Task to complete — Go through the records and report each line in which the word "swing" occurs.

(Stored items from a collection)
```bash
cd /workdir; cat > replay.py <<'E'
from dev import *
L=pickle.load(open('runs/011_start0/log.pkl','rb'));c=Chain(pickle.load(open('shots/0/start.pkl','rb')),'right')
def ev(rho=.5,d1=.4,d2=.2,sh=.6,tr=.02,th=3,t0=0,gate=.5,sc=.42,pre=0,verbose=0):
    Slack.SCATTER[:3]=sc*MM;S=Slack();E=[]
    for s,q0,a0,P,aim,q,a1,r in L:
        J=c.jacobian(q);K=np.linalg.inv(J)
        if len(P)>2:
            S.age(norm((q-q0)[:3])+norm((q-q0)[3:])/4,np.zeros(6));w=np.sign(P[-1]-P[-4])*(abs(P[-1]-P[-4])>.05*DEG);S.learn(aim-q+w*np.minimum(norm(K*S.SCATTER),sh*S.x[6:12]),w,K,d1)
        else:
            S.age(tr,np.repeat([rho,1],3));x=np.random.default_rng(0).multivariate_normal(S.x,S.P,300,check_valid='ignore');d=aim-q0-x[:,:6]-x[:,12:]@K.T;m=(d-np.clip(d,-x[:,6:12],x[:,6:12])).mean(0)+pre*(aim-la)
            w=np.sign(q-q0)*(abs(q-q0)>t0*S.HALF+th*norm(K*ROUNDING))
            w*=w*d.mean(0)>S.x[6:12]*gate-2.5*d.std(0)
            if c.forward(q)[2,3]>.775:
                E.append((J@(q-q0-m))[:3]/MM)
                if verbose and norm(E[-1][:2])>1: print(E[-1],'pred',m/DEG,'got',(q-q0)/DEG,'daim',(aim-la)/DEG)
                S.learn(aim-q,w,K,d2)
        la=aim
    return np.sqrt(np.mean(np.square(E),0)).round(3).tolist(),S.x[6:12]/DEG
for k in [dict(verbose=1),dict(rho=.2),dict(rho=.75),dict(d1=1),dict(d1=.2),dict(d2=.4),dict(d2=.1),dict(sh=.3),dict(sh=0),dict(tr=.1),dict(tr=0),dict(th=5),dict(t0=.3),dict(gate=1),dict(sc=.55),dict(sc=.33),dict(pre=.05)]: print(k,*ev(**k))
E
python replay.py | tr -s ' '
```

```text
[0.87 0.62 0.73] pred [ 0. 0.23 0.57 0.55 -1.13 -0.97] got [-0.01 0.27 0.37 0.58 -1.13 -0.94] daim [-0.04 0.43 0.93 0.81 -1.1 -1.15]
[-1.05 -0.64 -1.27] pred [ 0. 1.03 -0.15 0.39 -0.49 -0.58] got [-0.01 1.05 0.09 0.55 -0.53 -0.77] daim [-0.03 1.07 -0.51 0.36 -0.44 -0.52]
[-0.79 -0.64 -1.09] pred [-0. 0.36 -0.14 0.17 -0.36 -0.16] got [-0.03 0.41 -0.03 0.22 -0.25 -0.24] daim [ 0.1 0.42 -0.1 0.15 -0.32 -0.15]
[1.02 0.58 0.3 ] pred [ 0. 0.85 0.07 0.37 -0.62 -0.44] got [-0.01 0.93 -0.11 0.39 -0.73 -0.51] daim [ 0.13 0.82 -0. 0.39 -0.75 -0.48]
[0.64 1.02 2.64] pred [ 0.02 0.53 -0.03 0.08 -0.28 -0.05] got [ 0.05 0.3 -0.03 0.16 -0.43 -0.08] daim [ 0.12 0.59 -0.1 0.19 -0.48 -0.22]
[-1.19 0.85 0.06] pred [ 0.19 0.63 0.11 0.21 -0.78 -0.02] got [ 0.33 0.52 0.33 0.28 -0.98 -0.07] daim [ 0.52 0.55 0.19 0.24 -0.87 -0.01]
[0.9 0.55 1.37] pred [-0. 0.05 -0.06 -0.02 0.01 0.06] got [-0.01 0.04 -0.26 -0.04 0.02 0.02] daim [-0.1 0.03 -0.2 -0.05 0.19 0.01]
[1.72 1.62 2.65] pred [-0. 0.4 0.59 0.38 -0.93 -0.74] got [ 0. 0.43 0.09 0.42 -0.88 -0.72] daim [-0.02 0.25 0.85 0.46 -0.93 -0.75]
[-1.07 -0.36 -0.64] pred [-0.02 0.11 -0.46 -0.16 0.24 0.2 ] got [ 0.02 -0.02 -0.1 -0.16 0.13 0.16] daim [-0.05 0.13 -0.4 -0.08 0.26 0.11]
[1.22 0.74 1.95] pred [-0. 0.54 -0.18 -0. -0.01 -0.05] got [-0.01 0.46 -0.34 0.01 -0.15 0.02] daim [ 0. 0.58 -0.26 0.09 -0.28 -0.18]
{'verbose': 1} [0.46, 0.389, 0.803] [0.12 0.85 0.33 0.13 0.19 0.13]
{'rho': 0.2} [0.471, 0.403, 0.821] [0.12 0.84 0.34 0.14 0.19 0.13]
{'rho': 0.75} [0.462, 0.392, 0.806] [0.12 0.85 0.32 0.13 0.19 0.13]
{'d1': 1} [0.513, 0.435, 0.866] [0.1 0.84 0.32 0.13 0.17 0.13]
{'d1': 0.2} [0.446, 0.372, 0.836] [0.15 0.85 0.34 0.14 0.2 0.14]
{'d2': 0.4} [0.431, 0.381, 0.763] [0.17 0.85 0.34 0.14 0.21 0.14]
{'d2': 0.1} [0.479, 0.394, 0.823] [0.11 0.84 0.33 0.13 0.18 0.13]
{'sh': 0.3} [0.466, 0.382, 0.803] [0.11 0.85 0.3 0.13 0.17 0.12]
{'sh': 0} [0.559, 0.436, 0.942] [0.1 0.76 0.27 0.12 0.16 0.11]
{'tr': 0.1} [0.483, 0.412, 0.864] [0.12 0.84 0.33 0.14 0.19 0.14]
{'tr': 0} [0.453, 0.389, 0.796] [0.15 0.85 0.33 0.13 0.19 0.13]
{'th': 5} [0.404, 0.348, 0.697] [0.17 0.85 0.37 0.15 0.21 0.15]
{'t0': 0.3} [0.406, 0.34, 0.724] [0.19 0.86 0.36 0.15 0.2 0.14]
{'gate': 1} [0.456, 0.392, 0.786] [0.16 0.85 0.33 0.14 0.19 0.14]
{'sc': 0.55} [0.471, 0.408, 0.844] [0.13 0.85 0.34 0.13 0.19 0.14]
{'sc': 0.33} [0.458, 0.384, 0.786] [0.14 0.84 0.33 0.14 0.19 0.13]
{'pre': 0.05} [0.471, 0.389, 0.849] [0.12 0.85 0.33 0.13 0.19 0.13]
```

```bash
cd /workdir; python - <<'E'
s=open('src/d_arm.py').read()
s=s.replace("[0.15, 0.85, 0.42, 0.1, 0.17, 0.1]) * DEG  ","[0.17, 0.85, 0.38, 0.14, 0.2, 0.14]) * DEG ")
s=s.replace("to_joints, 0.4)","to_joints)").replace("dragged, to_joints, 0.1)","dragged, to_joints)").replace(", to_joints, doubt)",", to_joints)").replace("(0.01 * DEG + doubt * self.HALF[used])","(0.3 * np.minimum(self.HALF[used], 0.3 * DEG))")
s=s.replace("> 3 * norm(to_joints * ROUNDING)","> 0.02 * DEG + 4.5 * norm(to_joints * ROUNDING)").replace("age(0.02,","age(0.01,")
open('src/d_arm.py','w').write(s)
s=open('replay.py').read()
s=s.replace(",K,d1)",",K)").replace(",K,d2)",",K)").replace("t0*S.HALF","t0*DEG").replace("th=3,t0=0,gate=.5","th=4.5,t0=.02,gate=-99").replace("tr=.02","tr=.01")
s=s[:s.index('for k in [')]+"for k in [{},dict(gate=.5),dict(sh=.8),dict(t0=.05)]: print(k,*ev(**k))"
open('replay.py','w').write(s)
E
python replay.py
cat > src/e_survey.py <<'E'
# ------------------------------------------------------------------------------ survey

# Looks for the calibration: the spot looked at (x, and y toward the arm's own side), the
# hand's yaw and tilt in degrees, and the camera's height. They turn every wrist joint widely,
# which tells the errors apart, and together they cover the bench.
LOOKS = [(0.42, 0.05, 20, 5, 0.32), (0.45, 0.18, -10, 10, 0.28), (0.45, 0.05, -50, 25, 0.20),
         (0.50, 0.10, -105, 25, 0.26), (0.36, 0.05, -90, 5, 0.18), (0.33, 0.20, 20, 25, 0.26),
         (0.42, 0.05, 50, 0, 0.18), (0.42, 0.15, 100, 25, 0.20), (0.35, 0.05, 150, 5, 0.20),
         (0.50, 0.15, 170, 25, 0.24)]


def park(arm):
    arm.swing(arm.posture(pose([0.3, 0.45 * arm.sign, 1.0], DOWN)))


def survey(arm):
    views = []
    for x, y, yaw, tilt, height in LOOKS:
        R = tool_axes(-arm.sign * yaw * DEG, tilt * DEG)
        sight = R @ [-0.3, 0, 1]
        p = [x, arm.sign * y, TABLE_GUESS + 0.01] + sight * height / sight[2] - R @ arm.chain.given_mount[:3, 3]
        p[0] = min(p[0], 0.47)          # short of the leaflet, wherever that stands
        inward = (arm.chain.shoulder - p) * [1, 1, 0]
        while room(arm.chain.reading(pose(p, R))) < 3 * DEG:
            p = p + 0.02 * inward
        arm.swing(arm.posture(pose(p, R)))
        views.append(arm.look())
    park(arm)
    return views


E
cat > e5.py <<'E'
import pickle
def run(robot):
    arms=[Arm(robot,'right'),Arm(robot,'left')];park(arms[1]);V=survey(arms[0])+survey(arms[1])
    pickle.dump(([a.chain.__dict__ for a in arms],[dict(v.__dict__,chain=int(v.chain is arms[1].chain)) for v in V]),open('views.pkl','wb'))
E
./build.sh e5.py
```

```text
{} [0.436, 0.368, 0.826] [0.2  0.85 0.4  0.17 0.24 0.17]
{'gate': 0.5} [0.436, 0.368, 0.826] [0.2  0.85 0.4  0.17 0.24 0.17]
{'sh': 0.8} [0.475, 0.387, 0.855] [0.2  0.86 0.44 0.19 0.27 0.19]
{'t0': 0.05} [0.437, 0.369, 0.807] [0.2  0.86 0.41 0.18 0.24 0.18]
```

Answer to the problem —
    arm.swing(arm.posture(pose([0.3, 0.45 * arm.sign, 1.0], DOWN)))
        arm.swing(arm.posture(pose(p, R)))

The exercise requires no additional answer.